Norma

Norma
Freitag | 27. März 2020 | 19:30 Uhr


Norma
von Vincenzo Bellini

Vincenzo Bellinis Norma aus dem Jahr 1831 ist so etwas wie das Herzstück des italienischen Belcanto. Im Mittelpunkt steht eine Frau, die sich in einen Konflikt zwischen Pflicht und Gefühl verstrickt und schließlich daran zerbricht. Als höchste Priesterin der Gallier wird von Norma erwartet, ihr Volk zu schützen und es im geeigneten Augenblick zum Aufstand aufzurufen, um die verhassten Besatzer abzuschütteln. Sie jedoch liebt den römischen Oberbefehlshaber Pollione und hat mit ihm zwei Kinder, die sie im Verborgenen großzieht. Als sie erfährt, dass sich Pollione in die junge Adalgisa verliebt hat, bricht die mühsam aufrechterhaltene Ordnung in sich zusammen.
Bellinis weitgespannte melodische Bögen lassen eine Aura meditativer Versenkung und Sehnsucht entstehen. Höchste Ekstase und tiefste Verzweiflung verbinden sich zu einem unverwechselbaren Klangkosmos, von dessen »langen, langen« Melodien Giuseppe Verdi stets mit Hochachtung sprach. Markus Bothes Inszenierung erzählt detailreich und in eindringlichen Bildern das Drama dieser Frau, Mutter, Geliebten und mit ihr einer ganzen Gesellschaft, die es nicht vermag das zu schützen, wessen sie am meisten bedarf: die Hoffnung. »Ein Triumph!«, titelte der Mannheimer Morgen.

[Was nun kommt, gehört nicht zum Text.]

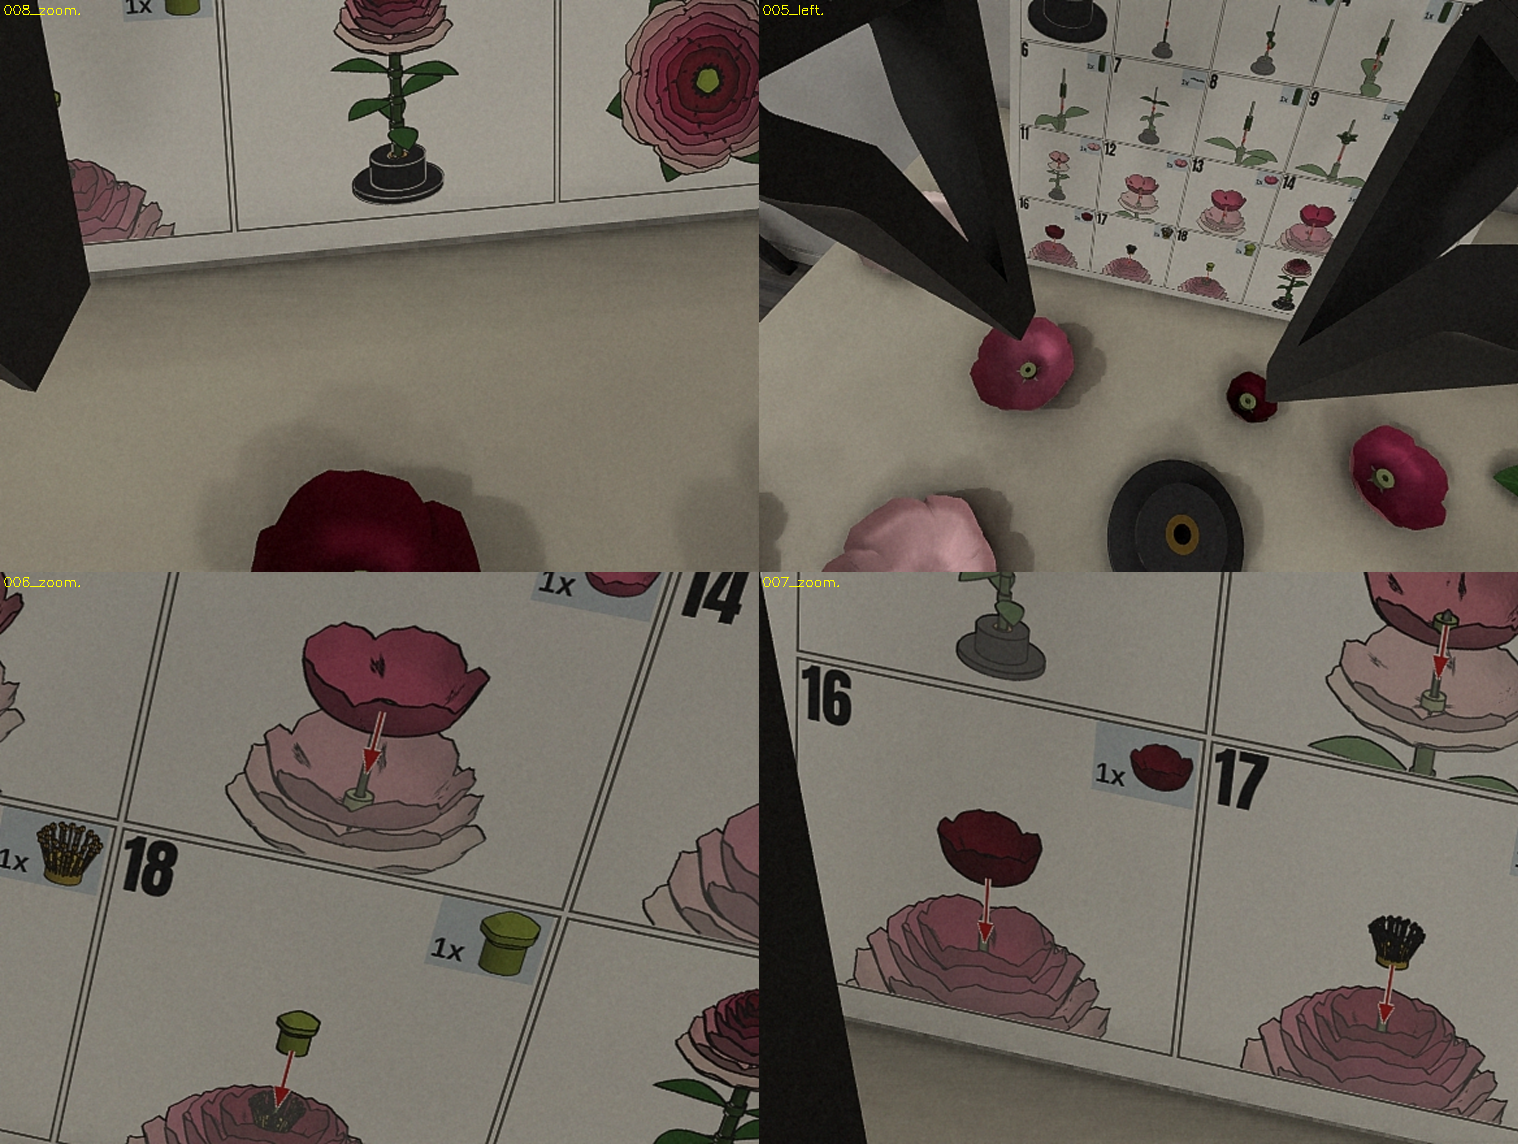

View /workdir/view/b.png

Musikalische Leitung: Jānis Liepiņš
Inszenierung: Markus Bothe
Bühne: Robert Schweer
Kostüme: Justina Klimczyk
Licht: Damian Chmielarz
Dramaturgie: Cordula Demattio
Chor: Dani Juris

Pollione: Andreas Hermann
Oroveso: Bartosz Urbanowicz / Sung Ha
Norma: Estelle Kruger
Adalgisa: Jelena Kordić
Clotilde: Martiniana Antonie
Flavio: Raphael Wittmer
Mit dem Opernchor


Was heute noch los ist...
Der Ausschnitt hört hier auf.